Thinly sliced meats only require a second or two to go from bloody red to gray. Similarly, a delicate leafy vegetable such as spinach cooks quickly. But the root vegetables such as yam, potato, or pumpkin require more boil time.

Fortunately, an attendant will assist you in not over or under cooking your selections.

Part of the fun of the meal is flinging these ingredients into the soup –- try not to splash your table mates — and then using the special utensils to fish them out again later.
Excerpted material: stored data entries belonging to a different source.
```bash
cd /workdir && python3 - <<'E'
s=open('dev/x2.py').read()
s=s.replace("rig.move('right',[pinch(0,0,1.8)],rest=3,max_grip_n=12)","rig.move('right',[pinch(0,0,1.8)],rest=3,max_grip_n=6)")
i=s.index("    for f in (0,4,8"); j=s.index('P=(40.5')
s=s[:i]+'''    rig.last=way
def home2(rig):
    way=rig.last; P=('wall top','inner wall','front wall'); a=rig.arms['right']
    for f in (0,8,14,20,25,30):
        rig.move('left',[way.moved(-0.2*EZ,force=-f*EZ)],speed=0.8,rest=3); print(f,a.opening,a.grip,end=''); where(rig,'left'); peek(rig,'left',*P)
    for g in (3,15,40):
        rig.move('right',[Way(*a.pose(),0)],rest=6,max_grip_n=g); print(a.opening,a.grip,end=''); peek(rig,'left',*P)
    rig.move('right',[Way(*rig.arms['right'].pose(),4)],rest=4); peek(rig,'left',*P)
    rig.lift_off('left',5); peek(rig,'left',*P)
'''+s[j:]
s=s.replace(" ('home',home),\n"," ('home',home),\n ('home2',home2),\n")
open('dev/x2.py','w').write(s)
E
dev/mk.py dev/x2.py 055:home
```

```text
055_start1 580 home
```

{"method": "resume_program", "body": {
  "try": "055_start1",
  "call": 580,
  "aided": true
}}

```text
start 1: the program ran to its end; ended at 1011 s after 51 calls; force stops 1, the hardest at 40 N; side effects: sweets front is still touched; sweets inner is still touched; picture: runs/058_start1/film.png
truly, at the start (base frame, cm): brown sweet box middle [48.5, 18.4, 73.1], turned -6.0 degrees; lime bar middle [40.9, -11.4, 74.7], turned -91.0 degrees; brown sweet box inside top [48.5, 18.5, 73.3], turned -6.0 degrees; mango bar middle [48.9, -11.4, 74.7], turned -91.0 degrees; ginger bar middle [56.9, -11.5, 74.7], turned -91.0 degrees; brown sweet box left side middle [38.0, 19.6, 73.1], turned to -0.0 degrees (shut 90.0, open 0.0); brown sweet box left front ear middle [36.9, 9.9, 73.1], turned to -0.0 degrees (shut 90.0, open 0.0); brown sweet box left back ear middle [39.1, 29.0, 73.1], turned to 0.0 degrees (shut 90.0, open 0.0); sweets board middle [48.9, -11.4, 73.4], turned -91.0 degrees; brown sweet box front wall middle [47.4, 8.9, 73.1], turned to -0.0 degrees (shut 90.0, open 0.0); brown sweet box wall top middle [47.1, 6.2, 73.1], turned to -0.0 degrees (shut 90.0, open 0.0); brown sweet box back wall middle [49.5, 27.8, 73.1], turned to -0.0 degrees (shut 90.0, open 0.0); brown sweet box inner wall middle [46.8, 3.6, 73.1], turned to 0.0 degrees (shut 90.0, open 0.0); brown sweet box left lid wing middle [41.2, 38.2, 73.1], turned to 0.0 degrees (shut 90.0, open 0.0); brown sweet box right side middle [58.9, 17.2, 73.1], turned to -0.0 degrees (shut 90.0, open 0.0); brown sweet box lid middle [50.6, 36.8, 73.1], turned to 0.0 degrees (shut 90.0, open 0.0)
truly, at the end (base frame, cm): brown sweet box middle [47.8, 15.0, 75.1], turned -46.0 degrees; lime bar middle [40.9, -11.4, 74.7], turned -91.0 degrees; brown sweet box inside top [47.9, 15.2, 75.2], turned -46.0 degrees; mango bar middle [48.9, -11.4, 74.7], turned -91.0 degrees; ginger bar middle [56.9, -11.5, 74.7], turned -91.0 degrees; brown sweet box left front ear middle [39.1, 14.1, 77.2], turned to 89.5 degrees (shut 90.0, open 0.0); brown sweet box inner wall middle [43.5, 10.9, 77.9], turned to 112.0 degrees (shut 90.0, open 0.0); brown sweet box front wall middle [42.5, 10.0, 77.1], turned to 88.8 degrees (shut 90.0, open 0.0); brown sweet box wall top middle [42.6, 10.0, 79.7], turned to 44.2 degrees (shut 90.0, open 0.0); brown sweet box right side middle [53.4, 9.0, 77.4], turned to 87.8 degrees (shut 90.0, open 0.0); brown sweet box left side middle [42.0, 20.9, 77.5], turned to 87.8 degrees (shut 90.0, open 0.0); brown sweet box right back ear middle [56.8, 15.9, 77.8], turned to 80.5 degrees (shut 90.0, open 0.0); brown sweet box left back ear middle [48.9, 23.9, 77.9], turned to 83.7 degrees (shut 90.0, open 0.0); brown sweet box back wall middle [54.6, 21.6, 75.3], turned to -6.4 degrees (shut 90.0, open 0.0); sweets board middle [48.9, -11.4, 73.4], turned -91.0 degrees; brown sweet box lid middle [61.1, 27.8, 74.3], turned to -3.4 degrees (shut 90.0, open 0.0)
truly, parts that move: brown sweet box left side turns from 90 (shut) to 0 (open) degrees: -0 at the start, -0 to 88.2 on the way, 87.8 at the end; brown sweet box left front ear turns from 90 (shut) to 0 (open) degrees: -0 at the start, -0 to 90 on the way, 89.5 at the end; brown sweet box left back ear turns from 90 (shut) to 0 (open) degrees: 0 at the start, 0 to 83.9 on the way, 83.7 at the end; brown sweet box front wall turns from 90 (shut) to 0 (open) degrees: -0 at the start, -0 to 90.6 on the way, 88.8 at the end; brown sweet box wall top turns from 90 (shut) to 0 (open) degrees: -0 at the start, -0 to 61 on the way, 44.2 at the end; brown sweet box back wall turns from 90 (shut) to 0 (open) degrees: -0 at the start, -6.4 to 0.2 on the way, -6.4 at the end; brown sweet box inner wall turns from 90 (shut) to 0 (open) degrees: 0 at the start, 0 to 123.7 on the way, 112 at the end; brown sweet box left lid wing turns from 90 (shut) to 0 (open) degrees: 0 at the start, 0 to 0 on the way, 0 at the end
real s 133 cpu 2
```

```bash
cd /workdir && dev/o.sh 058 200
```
The final joy of this meal was receiving the check and finding out how reasonable it all was. Like going out for dim sum with a large crowd, you can order an awful lot, sample dozens of things, without any sticker shock.

Our entire meal came to less than $20 per person, including tip and tax. This did not include drinks (though we enjoyed several pots of complimentary hot tea as well as tap water), nor dessert (unless you count the orange slices at the end).

I recommend lingering in Sunset Park’s Chinatown to find these items. Stroll to the corner store where you can take home a box of six freshly steamed pork bao for only $4.25 (cash only). Then wander to one of the many bubble tea emporiums or Chinese bakeries. The adventure has just begun.